Wishing You Bad Luck
A couple of weeks ago, the Star Tribune ran an article in the opinion section that resonated with me. It was about a commencement speech given by Supreme Court Justice John Roberts to his son’s 9th grade class. His son is attending an all boys boarding school on the east coast and the speech was wishing them “bad luck.”
Roberts reminded the kids that just a few years ago they were most likely scared when they got dropped off at their new school. Now, years later, they have good friends, great memories, and a solid foundation. He brought to their attention the fact that they have accomplished a lot within the last couple of years. But instead of the typical good luck in the future speech, he went on to wish them adversity and bad luck, reminding us all that building character is really where it is at.
He talked about how succeeding at everything isn’t the point, rather learning from our failures, hardships and potential betrayals is needed to be contributing members of society. To suffer lose and to struggle helps us to be more honorable and better people.
You’ve probably already made the connection I’m going to make, but here goes…
At our studio, yes, we work out, move well, have fun, lift heavy things, get our heart rate up, etc. There has to be a fun factor to keep us motivated and coming back. (I’m big on that one!) But along with that, we have to consider the opportunity cost associated with our different pursuits. Are we going for the quick and easy fix or what feels good? Do we believe we’re going to lose 20 lbs in the promised 10 weeks? Do we think that we should be pain free after 1 session? Do we avoid modalities after trying something once or twice because it made us feel less than perfect? This thinking only sets us up for failure and disappointment.

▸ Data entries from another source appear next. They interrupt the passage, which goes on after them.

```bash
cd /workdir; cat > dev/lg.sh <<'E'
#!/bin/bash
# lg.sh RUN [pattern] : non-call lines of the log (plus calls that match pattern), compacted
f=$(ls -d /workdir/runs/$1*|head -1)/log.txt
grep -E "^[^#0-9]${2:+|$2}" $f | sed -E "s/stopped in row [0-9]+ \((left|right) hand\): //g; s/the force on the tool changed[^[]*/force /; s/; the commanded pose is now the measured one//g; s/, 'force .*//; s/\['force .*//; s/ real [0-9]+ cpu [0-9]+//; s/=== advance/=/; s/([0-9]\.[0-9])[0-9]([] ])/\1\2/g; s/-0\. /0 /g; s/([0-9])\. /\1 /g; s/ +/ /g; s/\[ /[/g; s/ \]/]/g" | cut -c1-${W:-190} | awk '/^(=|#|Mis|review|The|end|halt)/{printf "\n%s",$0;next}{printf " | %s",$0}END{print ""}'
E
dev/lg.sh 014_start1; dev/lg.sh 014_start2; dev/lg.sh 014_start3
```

Per Roberts, we are best served by being willing to fail and be uncomfortable. This includes being willing to put ourselves in situations that we may feel ill at ease, putting our ego aside, making way for growth.
When we embark on different physical pursuits or health and fitness goals, we often don’t think ahead enough to wonder whether we are taking a long term, sustainable approach, or, taking the “easy” road. But we need to remember that we, as humans, are wired to take the easy approach. Who wants to sign up for the hard stuff? Struggling isn’t our first choice, but quite often, it is the best for us in the long run. Doing stuff that we aren’t really all that comfortable with, or aren’t all that good at, or don’t quite have the full understanding of, helps us foster our humility and compassion with ourselves and others. We don’t judge others when they aren’t coordinated or knowledgeable about their particular movement or pursuit. So why should we be that hard on ourselves when we put ourselves in a vulnerable position? It is admirable to move as a small child would: exploring, getting dirty, being a bit uncomfortable with the unfamiliar, and above all else, learning.
I’m not suggesting you go out and do extreme sports or scary things. Instead I’m suggesting we try something out of our emotional comfort zone. We can all benefit by putting ourselves out there. I can personally attest to feeling that I should be able to learn new physical feats as quickly as possible. After all, I’m a fitness professional. I should pick up on things easily. Sadly for me, not always the case. I vividly remember learning a clean and jerk and being very frustrated. Or a golf swing! How about surfing! That one never came to fruition. Oh, and there is the first time I tried Gyrokinesis, pickle ball, and soccer. I was very aware of the fact that I needed to work hard not to feel embarrassed , frustrated or disappointed with myself. My goal is to try to get better and enjoy the process. I’m not saying I necessarily succeeded at not being embarrassed and frustrated. I’m not above self shame. But at the very least, I can try to be aware of how much my ego plays into the mix.
Roberts finished his speech advising the kids to write notes to people in their lives that they notice are making a difference for themselves or others. Having the discipline to do this once a week will make them feel good as well as the recipient being appreciated. By putting themselves out there, again, being vulnerable, he encouraged them to enhance their life with such gestures.
So what have you done lately that challenges your ego? Makes you feel a bit vulnerable? Unabashedly encouraged others? Dancing, moving, being a dork, all for the sake of making yourself more open to those around you so that you let go of the ego and embrace life, I believe is the key to staying young. Fear of looking or feeling silly is powerful, but humility and self deprecation win in my book.